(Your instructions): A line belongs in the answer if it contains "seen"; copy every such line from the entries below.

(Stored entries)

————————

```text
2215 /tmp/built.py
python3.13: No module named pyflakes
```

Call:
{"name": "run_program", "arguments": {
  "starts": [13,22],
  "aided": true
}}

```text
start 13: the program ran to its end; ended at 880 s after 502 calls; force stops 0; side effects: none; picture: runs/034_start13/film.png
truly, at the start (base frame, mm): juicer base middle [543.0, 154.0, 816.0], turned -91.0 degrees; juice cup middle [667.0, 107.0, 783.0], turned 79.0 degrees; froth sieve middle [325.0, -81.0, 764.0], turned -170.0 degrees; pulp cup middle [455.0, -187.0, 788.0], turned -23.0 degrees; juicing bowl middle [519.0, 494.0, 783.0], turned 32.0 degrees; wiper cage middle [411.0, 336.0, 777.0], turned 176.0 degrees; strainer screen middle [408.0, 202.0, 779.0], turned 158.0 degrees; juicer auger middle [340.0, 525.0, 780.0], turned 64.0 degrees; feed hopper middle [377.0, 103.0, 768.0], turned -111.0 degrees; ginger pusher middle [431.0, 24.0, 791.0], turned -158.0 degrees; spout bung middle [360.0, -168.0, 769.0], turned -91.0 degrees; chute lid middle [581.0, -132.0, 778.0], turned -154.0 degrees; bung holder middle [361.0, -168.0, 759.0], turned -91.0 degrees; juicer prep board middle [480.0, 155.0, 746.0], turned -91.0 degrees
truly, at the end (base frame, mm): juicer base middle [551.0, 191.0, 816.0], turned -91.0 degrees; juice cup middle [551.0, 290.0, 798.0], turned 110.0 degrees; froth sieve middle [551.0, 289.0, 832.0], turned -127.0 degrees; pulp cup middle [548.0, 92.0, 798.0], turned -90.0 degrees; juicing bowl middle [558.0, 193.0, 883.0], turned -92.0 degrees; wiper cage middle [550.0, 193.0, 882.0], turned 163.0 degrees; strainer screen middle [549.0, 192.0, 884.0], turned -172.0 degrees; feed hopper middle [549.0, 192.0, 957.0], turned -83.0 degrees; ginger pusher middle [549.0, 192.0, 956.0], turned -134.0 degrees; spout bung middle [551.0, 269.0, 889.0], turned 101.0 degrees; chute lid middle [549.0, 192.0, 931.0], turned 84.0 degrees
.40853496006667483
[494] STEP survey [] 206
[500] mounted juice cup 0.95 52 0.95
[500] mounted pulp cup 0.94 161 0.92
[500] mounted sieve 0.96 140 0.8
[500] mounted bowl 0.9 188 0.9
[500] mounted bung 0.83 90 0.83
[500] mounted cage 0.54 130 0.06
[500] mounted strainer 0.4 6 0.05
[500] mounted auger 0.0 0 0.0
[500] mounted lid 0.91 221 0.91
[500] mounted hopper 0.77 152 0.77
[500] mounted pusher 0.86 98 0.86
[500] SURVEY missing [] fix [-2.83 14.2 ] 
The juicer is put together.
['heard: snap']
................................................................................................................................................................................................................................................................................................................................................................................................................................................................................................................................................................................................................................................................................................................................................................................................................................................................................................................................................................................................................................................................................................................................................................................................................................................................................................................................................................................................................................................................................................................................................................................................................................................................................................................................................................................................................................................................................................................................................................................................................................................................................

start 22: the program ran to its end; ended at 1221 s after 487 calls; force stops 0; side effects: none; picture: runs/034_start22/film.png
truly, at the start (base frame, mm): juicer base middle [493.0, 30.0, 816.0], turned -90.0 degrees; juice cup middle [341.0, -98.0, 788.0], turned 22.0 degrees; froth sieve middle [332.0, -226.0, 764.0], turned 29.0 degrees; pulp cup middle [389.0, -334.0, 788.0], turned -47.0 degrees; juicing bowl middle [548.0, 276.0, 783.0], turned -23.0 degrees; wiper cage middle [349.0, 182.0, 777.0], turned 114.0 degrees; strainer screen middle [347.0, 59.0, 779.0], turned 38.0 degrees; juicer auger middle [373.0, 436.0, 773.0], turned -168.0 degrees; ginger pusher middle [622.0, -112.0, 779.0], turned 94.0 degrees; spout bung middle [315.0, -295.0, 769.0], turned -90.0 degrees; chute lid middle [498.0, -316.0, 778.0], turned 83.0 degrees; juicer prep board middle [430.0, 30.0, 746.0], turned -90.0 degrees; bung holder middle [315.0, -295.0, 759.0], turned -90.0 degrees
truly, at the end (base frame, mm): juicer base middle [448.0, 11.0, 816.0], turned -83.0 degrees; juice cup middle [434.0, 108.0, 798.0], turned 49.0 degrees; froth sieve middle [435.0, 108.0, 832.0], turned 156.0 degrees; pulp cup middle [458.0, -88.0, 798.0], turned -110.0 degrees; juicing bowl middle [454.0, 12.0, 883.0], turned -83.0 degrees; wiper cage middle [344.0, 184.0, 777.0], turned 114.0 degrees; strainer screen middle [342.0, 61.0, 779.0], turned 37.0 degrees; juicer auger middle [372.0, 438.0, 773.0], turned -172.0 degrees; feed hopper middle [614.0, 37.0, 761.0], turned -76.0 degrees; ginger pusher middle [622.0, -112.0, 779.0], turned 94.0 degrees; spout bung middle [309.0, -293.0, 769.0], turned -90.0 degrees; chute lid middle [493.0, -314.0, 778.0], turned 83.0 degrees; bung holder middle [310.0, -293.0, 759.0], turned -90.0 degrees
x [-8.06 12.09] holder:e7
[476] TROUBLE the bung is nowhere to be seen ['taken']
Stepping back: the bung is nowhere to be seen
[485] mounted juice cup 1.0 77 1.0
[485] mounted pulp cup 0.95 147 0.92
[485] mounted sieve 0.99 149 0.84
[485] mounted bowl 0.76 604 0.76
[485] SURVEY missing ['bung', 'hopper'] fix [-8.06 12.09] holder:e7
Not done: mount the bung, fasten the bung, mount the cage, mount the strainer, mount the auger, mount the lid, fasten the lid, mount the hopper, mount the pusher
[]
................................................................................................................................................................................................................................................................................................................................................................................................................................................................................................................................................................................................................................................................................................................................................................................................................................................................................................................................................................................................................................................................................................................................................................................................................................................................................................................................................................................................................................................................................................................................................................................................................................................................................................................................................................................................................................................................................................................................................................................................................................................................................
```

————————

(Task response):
[476] TROUBLE the bung is nowhere to be seen ['taken']
Stepping back: the bung is nowhere to be seen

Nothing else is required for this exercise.